Os estores começam a erguer-se automaticamente, deixando entrar no quarto a ténue luz emanada pelos candeeiros da rua.
— Neste momento, estão 17 graus Celsius. Hoje, a temperatura deverá atingir os 32 graus. Tenha um bom dia de trabalho!
Pedro, ainda ensonado, ergue-se do leito, a custo, passando as mãos pelos desalinhados caracóis que lhe cobrem a testa.
Licenciado em Línguas, Literaturas e Culturas pela Universidade de Lisboa, concluiu, há dois meses, o mestrado em Turismo e Comunicação.
Como é fluente em alemão, o operador turístico para o qual trabalha incumbira-o de receber e acompanhar um grupo de doze jovens alemãs que se deslocam a Lisboa numa viagem de fim de curso. Todas concluíram recentemente o mestrado em Ciências Biomédicas pela Hochschule Albstadt-Sigmaringen.

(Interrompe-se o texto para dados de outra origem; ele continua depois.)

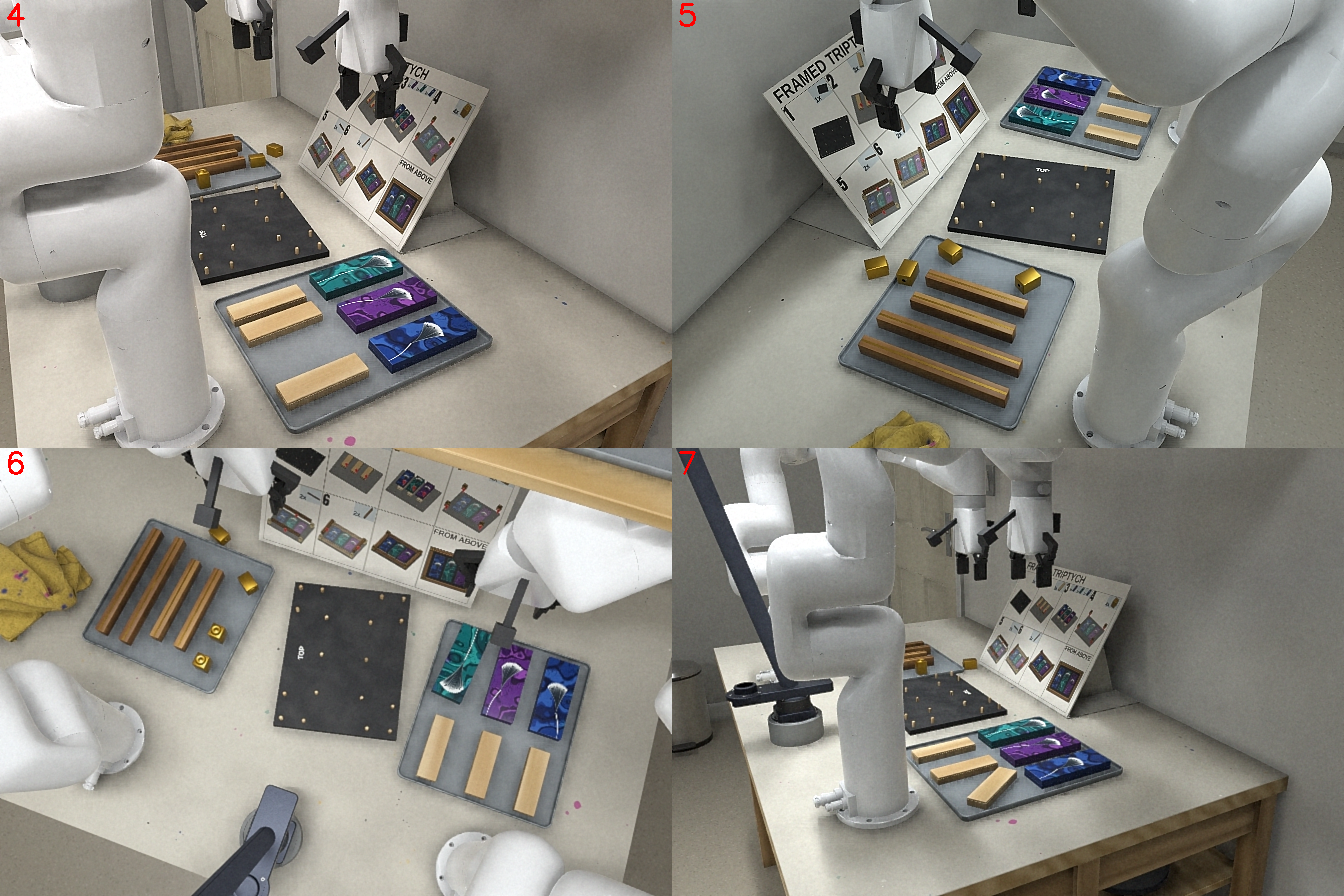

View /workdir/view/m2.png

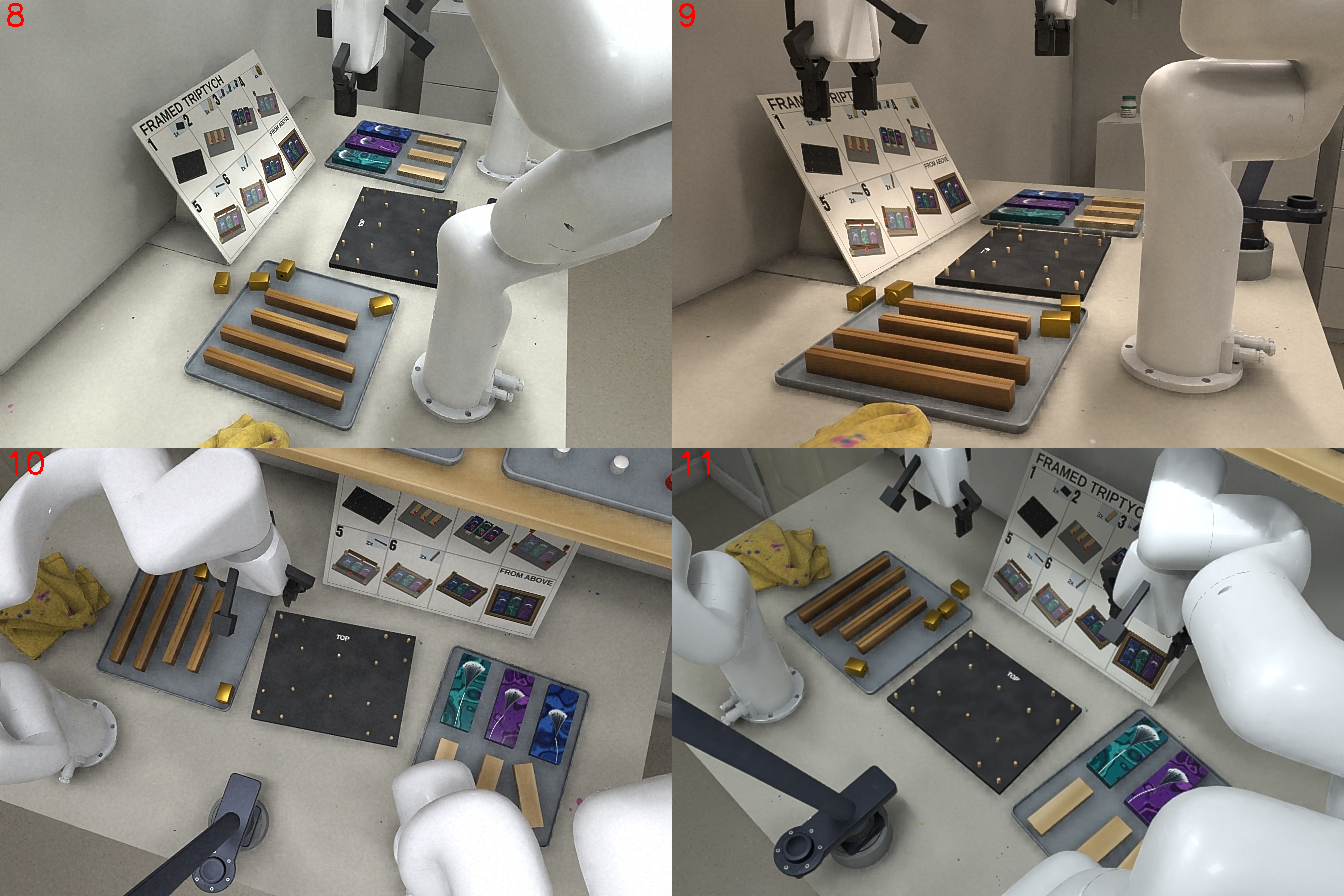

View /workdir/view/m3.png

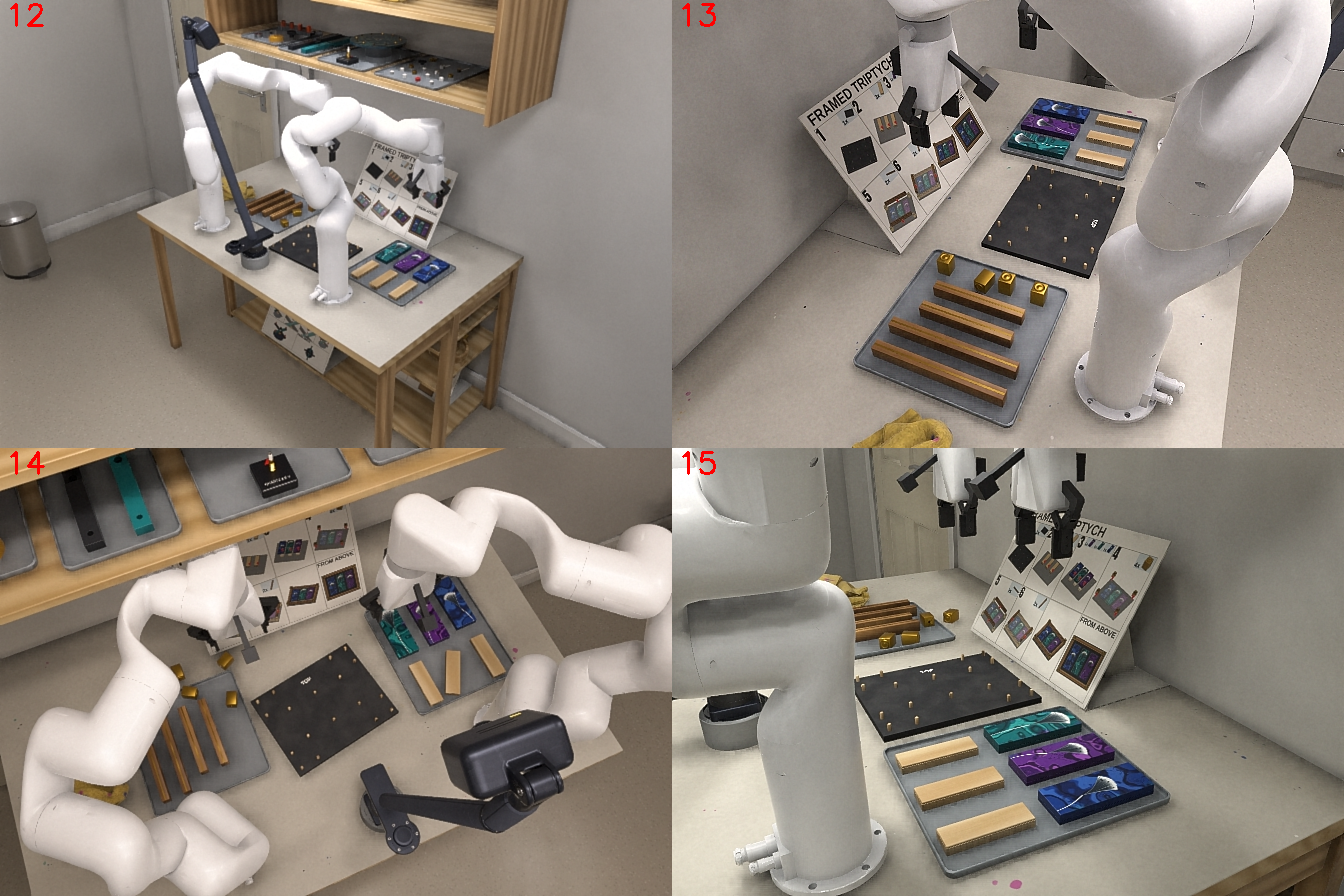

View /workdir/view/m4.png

Após meia-hora de espera, um animado grupo de raparigas, trajando jeans e cingidas t-shirts, surge na porta de desembarque, expressando-se alegremente em alemão. Pedro não tem qualquer dúvida de que trata das pessoas que aguarda, dirigindo-se a elas, de imediato, na língua de Goethe:
— Chamo-me Pedro. Serei o vosso guia em Portugal nos próximos cinco dias.
As jovens cumprimentam-no efusivamente, encantadas com o seu atraente aspeto físico.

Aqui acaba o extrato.